Appel à promulguer une loi pour les urgences fiscales
Le gouvernement Chahed est appelé à promulguer une loi pour les urgences fiscales, en Tunisie, où les dettes fiscales impayées sont estimées à environ 14 milliards de dinars, soit environ la moitié du budget de l’Etat, a affirmé Abderrahman El Lahga, représentant de l’UGTT au Conseil national de la fiscalité.
Intervenant, lors d’un atelier de travail organisé par le département des études et de la documentation de la centrale syndicale, sous le thème » la fiscalité en Tunisie entre la fraude et l’évasion, et l’impératif de réforme « , El Lahga a précisé que l’actuel gouvernement serait en mesure de promulguer ce projet de loi, à l’instar de celui portant sur les urgences économiques (promulgué récemment), ajoutant qu’il permettra de résoudre plusieurs problèmes dans le domaine de recouvrement fiscal et de fournir des ressources fiscales supplémentaires à l’Etat.
» Les dettes fiscales impayées sont réparties entre les dettes fiscales (4 milliards de dinars), les dettes et les infractions douanières (3 milliards de dinars), les dettes des caisses sociales auprès de certaines entreprises (2 milliards de dinars) et les dettes du secteur touristique (7 milliards de dinars) « , a fait savoir le représentant de l’UGTT.
El Lahga a recommandé, au gouvernement, de procéder à un recouvrement sur une période bien déterminée, estimant que les fonds qui seront collectés de ces dettes fiscales impayées peuvent éviter à l’Etat le recours à l’endettement extérieur.
Concerant le danger de l’évasion fiscale, l’universitaire a fait savoir que près de 70% des médecins déclarent des revenus plus faibles que ceux de leurs homologues dans le secteur public, proposant en outre de criminaliser les transactions en espèces qui dépassent les 10 mille dinars, et ce, en vue de faire face à la fraude et à l’évasion fiscale.

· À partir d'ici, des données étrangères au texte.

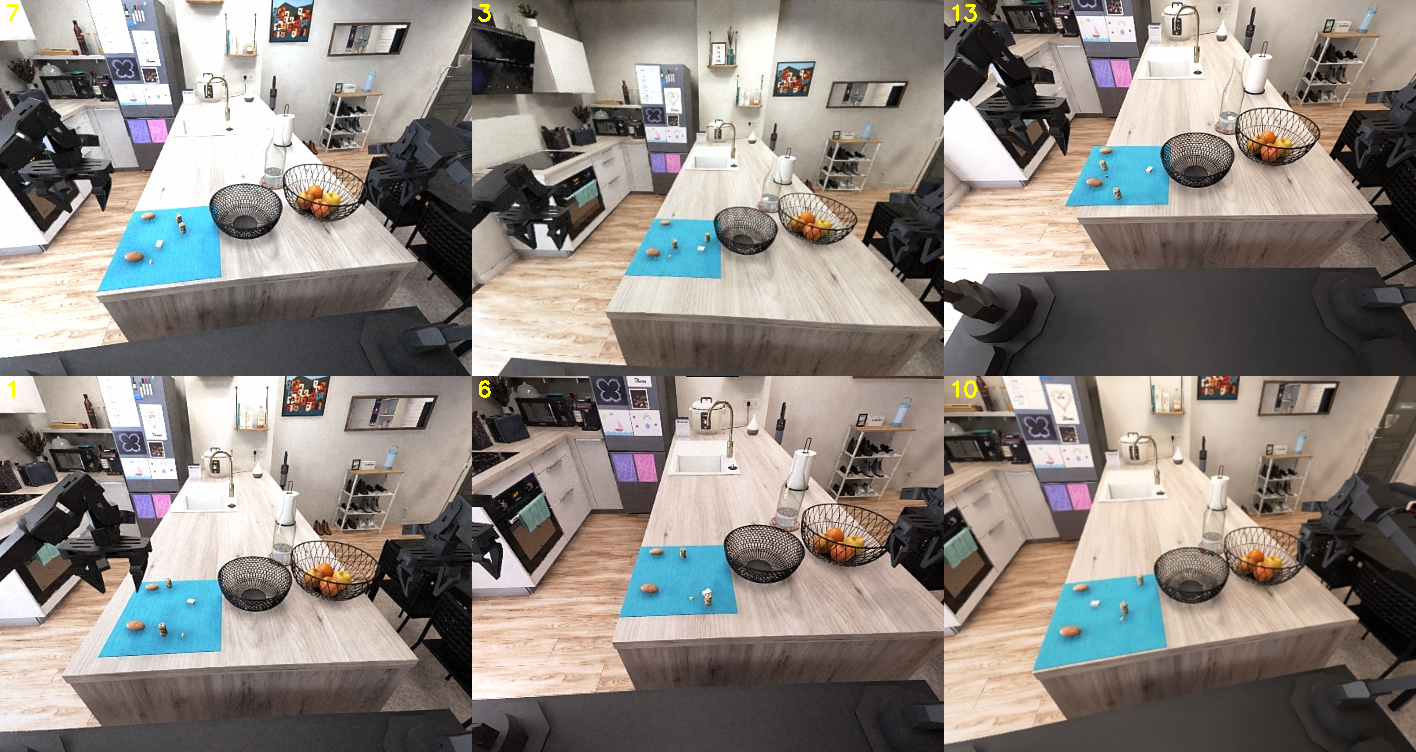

» Le système fiscal en Tunisie est inéquitable et inefficace « , a-t-il encore dit, ajoutant que le problème de l’évasion fiscale revêt une importance nationale et doit par conséquent faire l’objet d’un consensus national pour le résoudre.
Le représentant de l’UGTT s’est dit étonné de la demande formulée par le gouvernement de l’Union nationale à l’UGTT, concernant le report de la majoration des salaires au titre de l’année 2017-2018, malgré un accord officiel conclu entre l’UGTT et l’ancien gouvernement en janvier 2015.
Il a, dans le même cadre, rappelé qu’en mai 2016, le ministre de Finances et le gouverneur de la Banque Centrale ont exprimé au Fonds Monétaire International (FMI) l’engagement de la Tunisie à réduire la masse salariale.
De son côté, Anouar Ben Gaddour, secrétaire général adjoint chargé des études et de la documentation à l’UGTT, a annoncé que la copie finale de la réforme fiscale proposée par la centrale est prête et sera présentée ultérieurement, aux instances de la centrale estimant que cette réforme permettra de drainer des ressources financières supplémentaires, en mesure d’alléger les pressions sur le budget de l’Etat 2017.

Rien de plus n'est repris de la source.